Aynı şey Almanya için de geçerli olacak. AfD bir zamanlar çok yüksek seyreden beklentilerin gerisinde kalabilir ama yine de Şansölye Olaf Scholz’un Sosyal Demokratlarını üçüncü sıraya geriletebilir. Liberal Hür Demokratların beklenen kötü performansı, Alman siyasetinde şu anda hüküm süren narin dengeyi bozabilir. Çok yakında tüm gözler 2025’teki ulusal seçimlere çevrilecek ve Berlin’deki siyasetçilerin Macron’un sıklıkla dile getirdiği büyük AB insiyatiflerini kabul etmeleri daha da zorlaşacak.

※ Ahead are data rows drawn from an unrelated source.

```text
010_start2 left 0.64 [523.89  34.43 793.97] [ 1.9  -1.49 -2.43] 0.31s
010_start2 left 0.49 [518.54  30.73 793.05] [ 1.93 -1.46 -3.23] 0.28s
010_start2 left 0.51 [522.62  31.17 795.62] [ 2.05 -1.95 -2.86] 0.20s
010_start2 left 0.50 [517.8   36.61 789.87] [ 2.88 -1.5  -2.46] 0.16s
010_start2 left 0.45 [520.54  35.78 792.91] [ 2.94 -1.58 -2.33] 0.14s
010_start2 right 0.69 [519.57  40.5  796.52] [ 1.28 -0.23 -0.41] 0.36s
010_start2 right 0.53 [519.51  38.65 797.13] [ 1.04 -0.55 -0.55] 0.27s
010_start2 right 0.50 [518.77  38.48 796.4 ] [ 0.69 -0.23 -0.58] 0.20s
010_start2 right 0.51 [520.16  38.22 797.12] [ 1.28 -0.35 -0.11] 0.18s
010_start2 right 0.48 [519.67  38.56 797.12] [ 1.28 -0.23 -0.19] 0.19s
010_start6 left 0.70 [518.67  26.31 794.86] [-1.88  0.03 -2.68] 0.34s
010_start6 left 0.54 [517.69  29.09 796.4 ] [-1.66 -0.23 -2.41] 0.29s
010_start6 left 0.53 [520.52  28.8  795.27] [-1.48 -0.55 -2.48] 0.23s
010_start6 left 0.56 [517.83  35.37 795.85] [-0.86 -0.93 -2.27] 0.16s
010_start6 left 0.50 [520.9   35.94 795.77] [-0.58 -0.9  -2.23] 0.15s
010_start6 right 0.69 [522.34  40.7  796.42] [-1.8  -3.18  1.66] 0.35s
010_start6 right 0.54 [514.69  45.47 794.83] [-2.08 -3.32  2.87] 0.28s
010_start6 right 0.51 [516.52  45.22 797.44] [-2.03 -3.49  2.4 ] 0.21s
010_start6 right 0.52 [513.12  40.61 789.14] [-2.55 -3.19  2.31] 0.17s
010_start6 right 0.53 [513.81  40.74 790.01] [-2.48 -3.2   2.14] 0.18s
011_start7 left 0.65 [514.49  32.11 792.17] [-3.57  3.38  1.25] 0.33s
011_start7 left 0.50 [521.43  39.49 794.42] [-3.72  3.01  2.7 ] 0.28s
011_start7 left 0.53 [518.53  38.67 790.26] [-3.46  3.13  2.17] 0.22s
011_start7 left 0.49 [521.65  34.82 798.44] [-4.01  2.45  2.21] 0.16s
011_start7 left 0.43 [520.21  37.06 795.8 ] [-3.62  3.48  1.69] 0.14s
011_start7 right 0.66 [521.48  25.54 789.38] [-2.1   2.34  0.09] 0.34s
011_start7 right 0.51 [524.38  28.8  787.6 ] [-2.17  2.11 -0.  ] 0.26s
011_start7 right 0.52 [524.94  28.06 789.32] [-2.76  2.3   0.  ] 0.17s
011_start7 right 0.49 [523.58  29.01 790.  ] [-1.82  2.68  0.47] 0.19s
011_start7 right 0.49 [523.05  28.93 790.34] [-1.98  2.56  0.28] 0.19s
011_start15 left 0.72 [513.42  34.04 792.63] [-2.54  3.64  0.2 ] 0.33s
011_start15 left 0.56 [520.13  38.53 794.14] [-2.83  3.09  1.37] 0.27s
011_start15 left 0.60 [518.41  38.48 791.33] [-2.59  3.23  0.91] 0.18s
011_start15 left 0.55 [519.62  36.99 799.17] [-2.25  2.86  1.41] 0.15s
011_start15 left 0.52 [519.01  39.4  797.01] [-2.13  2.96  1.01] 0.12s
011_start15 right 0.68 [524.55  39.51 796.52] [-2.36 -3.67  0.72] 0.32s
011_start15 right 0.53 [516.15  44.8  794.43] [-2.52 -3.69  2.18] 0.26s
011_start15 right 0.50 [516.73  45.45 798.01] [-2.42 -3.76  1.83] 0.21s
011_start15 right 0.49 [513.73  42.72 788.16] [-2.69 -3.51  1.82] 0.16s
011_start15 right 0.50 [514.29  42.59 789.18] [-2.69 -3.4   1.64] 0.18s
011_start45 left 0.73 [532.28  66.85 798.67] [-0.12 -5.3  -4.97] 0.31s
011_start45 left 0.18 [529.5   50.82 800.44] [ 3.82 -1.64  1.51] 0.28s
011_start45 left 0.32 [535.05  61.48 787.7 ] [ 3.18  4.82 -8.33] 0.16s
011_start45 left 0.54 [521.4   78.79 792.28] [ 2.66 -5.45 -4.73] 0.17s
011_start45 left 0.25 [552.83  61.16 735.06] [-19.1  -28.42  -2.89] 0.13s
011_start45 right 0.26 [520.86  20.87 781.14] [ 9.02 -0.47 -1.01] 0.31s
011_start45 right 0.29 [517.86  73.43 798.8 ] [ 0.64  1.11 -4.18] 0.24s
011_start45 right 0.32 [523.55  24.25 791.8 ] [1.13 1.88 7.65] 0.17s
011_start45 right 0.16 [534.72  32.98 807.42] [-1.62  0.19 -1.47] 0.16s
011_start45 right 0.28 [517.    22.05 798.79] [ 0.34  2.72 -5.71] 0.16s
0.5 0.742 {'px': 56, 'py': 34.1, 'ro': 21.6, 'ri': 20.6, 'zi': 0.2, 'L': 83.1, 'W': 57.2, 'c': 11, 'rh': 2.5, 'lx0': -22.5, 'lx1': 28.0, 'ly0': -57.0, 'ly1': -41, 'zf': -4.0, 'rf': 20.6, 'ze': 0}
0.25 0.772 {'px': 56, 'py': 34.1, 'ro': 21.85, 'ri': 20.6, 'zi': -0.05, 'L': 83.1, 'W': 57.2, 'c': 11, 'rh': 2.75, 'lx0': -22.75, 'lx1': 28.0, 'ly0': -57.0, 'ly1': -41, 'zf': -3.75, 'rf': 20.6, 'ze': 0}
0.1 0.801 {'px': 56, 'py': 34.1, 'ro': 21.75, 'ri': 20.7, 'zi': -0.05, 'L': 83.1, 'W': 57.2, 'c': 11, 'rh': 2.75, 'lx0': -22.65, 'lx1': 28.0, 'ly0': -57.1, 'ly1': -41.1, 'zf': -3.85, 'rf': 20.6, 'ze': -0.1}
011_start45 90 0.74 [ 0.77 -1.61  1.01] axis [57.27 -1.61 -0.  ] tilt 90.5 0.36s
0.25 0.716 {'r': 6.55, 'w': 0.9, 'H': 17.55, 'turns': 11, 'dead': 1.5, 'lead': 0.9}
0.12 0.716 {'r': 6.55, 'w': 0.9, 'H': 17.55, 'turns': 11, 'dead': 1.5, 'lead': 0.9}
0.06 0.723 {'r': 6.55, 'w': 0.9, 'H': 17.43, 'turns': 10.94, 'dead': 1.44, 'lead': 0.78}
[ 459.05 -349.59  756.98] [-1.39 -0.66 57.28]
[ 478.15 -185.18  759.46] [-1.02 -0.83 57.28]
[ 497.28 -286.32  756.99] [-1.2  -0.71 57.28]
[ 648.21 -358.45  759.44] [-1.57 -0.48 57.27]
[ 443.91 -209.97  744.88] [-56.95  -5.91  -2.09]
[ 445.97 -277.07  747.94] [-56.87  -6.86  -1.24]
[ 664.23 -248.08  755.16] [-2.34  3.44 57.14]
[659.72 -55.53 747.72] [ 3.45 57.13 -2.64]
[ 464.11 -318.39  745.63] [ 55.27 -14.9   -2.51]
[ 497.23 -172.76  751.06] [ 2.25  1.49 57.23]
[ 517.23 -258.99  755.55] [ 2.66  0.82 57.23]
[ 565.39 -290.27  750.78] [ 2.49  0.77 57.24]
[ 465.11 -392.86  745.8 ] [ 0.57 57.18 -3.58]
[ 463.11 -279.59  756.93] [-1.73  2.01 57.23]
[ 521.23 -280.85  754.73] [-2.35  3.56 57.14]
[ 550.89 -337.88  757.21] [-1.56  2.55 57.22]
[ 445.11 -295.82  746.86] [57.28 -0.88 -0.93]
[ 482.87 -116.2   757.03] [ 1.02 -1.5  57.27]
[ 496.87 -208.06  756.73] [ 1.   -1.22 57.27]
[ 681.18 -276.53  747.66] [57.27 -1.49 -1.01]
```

Macron ve Scholz bu hafta, Fransa Cumhurbaşkanı’nın resmi bir ziyaret için Almanya’ya gelmesiyle birlikte Avrupa’da bir dayanışma gösterisi sergilediler. Hayati önem taşıyan Fransız-Alman ilişkileri soğukluğunu korusa da ikili, hemfikir oldukları noktaları vurgulamak için büyük çaba sarf etti. Zamanları birçok şeyi gerçekleştirmek için kısıtlı. Bu sürenin birkaç ayı da Avrupa’yı kimin ve nasıl yönetmesi gerektiği konusuyla uğraşmakla geçecek.”
Bu yazı ilk kez 8 Haziran 2024’te yayımlanmıştır.